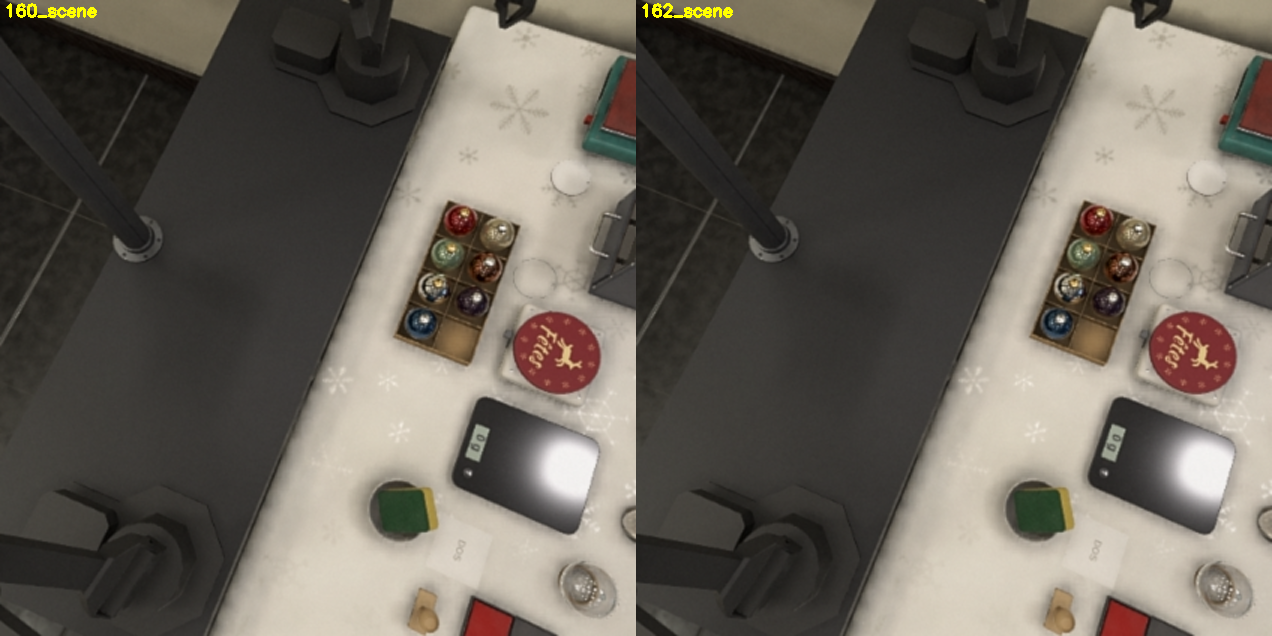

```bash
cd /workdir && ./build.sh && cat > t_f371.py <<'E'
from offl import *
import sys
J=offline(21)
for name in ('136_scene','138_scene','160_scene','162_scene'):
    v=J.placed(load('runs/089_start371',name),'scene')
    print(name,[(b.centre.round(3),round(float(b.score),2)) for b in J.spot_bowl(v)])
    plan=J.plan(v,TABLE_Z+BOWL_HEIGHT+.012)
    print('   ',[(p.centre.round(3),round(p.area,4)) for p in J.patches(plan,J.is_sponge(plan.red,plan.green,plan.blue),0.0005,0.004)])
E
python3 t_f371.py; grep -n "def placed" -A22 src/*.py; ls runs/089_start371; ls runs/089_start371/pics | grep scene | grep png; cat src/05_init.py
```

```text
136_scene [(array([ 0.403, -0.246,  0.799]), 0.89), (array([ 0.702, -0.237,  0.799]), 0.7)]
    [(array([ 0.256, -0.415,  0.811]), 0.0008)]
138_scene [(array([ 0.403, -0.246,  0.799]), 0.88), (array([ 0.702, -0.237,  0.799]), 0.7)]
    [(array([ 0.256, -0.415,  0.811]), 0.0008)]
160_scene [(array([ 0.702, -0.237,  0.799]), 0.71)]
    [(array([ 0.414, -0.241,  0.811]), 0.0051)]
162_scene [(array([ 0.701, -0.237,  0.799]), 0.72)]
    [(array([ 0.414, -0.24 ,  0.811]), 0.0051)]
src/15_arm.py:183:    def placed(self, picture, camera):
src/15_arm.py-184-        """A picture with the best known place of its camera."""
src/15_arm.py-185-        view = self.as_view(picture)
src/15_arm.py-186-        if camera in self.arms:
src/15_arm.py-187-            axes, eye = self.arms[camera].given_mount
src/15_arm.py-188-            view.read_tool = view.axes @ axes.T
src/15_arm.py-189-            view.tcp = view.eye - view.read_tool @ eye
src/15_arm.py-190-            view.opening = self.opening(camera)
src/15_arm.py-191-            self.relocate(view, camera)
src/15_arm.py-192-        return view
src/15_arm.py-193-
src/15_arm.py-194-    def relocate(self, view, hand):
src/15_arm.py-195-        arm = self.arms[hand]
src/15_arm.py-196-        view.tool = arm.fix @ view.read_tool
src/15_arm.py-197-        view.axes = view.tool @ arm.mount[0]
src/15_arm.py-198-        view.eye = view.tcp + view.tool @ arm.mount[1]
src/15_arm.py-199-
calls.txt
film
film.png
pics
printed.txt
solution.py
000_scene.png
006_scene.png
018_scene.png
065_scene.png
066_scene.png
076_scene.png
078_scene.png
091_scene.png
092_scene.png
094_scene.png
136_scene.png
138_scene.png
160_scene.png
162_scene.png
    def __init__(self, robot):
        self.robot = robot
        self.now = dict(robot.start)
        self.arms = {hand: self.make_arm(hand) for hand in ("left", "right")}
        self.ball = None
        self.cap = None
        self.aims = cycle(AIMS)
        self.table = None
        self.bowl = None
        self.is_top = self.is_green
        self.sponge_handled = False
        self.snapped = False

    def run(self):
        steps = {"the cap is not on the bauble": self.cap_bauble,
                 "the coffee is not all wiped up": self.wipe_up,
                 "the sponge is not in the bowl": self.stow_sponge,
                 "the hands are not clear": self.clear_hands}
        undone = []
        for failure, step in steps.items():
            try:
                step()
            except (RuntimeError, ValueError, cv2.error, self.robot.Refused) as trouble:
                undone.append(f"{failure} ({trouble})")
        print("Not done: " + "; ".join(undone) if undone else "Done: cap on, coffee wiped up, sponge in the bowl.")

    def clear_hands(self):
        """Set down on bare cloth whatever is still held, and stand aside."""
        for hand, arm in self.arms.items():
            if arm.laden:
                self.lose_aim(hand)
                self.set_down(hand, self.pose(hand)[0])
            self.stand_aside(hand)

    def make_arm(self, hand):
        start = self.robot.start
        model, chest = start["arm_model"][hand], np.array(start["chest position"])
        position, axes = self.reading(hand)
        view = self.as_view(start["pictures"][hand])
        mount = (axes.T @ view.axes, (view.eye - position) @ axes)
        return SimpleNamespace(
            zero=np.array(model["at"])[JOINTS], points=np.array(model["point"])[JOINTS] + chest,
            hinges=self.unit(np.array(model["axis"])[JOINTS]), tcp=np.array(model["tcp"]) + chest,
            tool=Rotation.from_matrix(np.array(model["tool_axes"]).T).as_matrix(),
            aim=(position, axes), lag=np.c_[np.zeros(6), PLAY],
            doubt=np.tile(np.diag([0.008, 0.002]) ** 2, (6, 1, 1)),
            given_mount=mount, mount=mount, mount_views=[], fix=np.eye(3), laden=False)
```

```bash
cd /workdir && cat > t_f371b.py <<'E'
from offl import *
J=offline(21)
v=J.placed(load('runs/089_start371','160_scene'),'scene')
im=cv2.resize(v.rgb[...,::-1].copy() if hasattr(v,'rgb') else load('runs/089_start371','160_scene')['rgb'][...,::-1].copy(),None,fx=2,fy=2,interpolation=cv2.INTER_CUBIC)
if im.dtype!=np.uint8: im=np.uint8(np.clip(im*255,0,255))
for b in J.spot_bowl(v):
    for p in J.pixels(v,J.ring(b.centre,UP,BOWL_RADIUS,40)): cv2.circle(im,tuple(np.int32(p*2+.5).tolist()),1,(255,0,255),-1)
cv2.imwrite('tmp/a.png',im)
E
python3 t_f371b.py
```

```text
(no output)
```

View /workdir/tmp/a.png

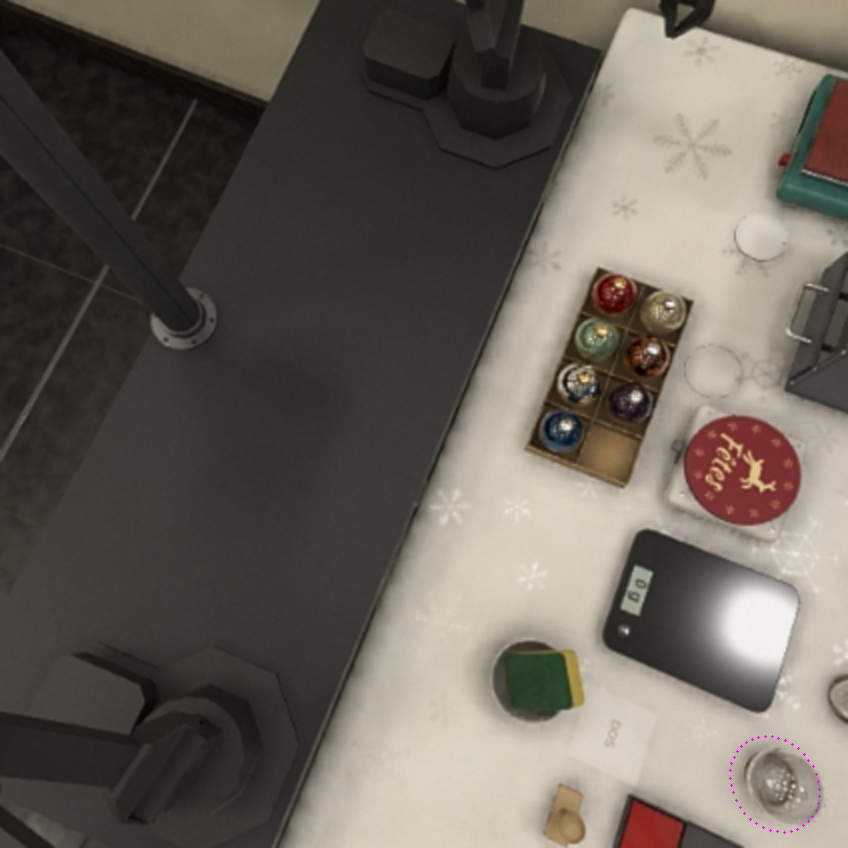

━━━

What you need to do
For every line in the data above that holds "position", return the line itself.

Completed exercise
        model, chest = start["arm_model"][hand], np.array(start["chest position"])
        position, axes = self.reading(hand)
        mount = (axes.T @ view.axes, (view.eye - position) @ axes)
            aim=(position, axes), lag=np.c_[np.zeros(6), PLAY],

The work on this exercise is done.